How long before we have 3D printed organs used in medicine like 3D printed liver or 3D printed kidney or heart.
Is this some thing that is 10 years away or some thing more like 20 years away?
What problems have they had with 3D printed organs that this may take 10 to 15 years before we have this or more?
I read about using pigs organs and transplanting those organs to humans seem easier than 3D printed organs. But even with that they had setbacks.
Other thing is using stem cells and transplanting those stem cells or putting those stem cells on bad organ.
But for what ever reason there is very little talk about this and 3D printed organs seem easier.
It depends on what organ you’re talking about, and also what you mean by 3D printing. Livers, for instance, are easy. If you have some liver cells, and encourage them to reproduce into more liver cells, and end up with a big clump of liver cells all growing together, well, that’s a liver. Most organs, though, need structure. And while 3D printing can help with some aspects of that structure, it can’t do everything. As I understand it, the technique that’s mostly being studied is to print a framework out of some material that’ll gradually degrade in the body, and use that framework to get cells into the right rough shape, but in many organs there are details you can’t get that way: The structures are too fine to be printed, or they depend on different sorts of cells being in different places, or they depend on the cells being not just in the right places but also the right orientation, and so on.
By combining 3D printing with the methods biology naturally uses to create these structures, you might be able to make a usable organ. Maybe. Or maybe we can’t get the biological processes to work outside of an embryo at all, or maybe in the process of getting those biological processes to work, it turns out that the 3D printing part is completely unnecessary and we can do it all biologically.
The notion that we can “3D print” a working mammalian organ has so many issues that it is difficult to know where to start. For one, organs are made of different tissues comprised of many types of cells, and individual cells are not something that can just be ‘printed’ from a filament or reservoir; they require external inputs (nutrients, oxygen, et cetera) to subsist, and a conditioned environment to even be functional. Another is that organs are made from many types of cells that differentiate as the organ develops, and that process of development is crucial to getting a functional organ instead of a mess of non-working protoplasm. Organs themselves require a blood supply and conditioning to survive more than a few hours outside of the body before becoming non-functional, so unless you could ‘print’ an organ within some kind of supportive environment, you’d just have a mass of inanimate dead tissue in an organ-like structure.
We can grow a 3D substrate upon which less complex tissues can be grow in an agar or in vivo within a living organism. This is done today with dermis (the innter ‘living’ layer of skin) and vascular tissues (blood vessels), and there is active research in building replacement bone and connective tissue for surgical reconstruction. More complex organs involved in circulatory, digestive, or nervous system functions, however, are too complex and have support requirements that essentially mandate being grown inside of a living mammal. To that end, genetic modification of mammals (typically pigs or cows) to produce human-compatible functioning organs is in progress, and while it has not yet achieved a level of compatibility for long term organ replacement, it is only a matter of development (particularly with immunological compatibility) before this is routinely available.

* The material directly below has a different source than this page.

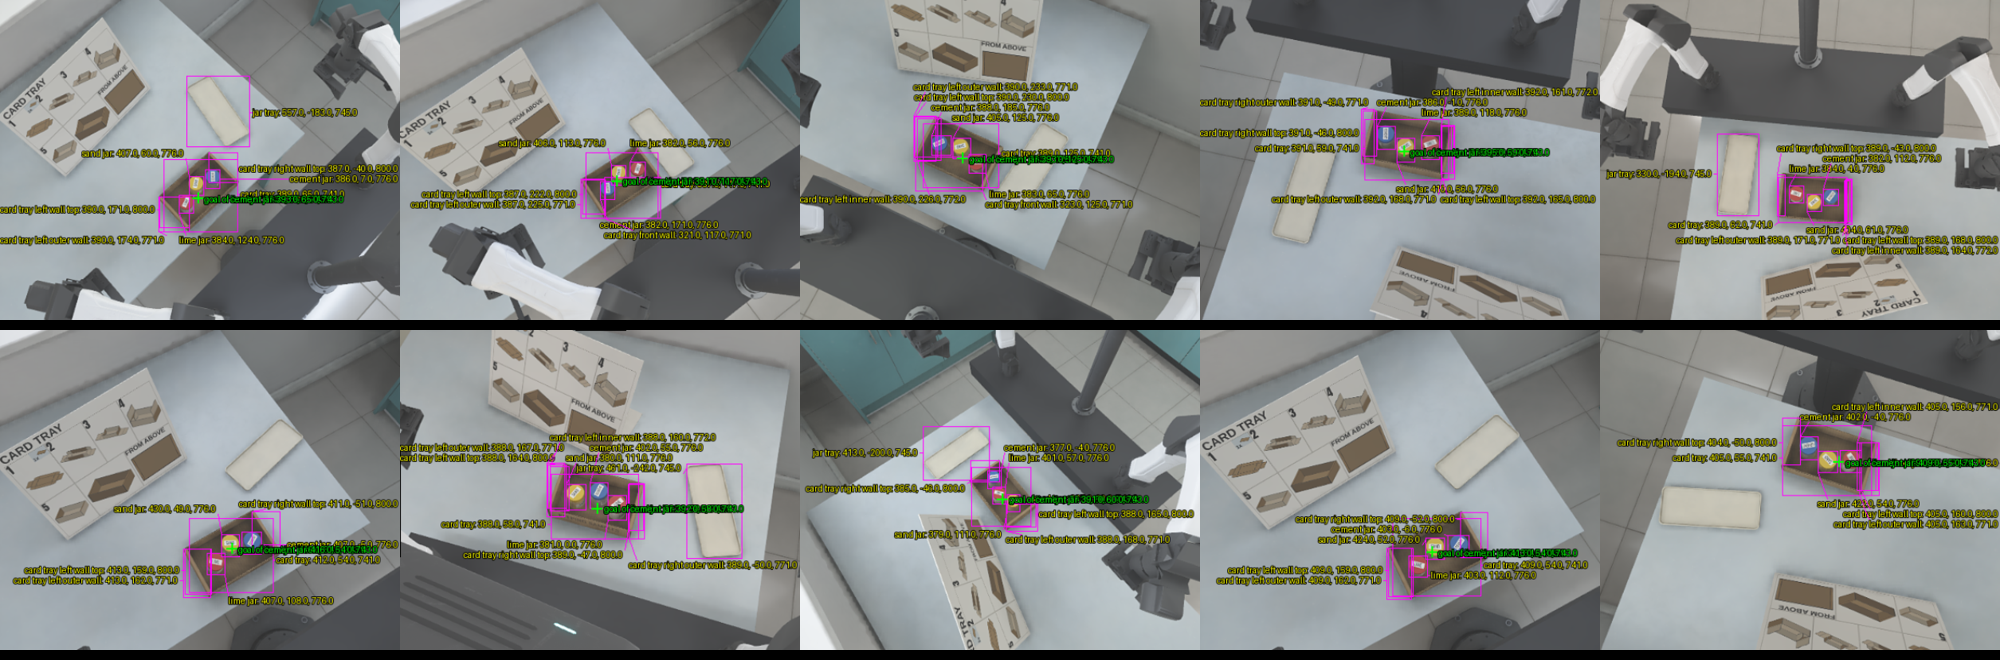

No, the problem is that organs are not just machines constructed out of organic Lego blocks; they are integrated systems of living tissues made of a diverse array of cells that are in different states of development, all of which need to be sustained with nutrients and oxygen. You can’t just construct an tissues out of non-living matter, or squeeze disconnected ‘live’ cells into an organ-shaped bolus and expect them to coalesce into a functional organ. At best, you could deposit pluripotent stem cells onto a consumable substrate in an oxygenated nutrient bath and ‘grow’ the organ into a mature, transplantable state.
I hear organs are very complex it like a mini city but using that analogy of mini city if a 3D printer prints the pavement but no streets, no office buildings, no government buildings but only prints the homes and pavement than the printer is very crude.
So does this mean we need more advance printers to print the other stuff as not every thing is being printed and than you say connecting is problem do we need nanotechnology to help in that area?
Is it like a mini city but only 10% of the mini city is printed and most of it is not connected?
I don’t know much about nanotechnology but popular science is going crazy with it as this is emerging technology. But I still thing it be very long time before we have small tiny robots in the human body.
As most off the research is still very crude. So I don’t know how nanotechnology can help in this area.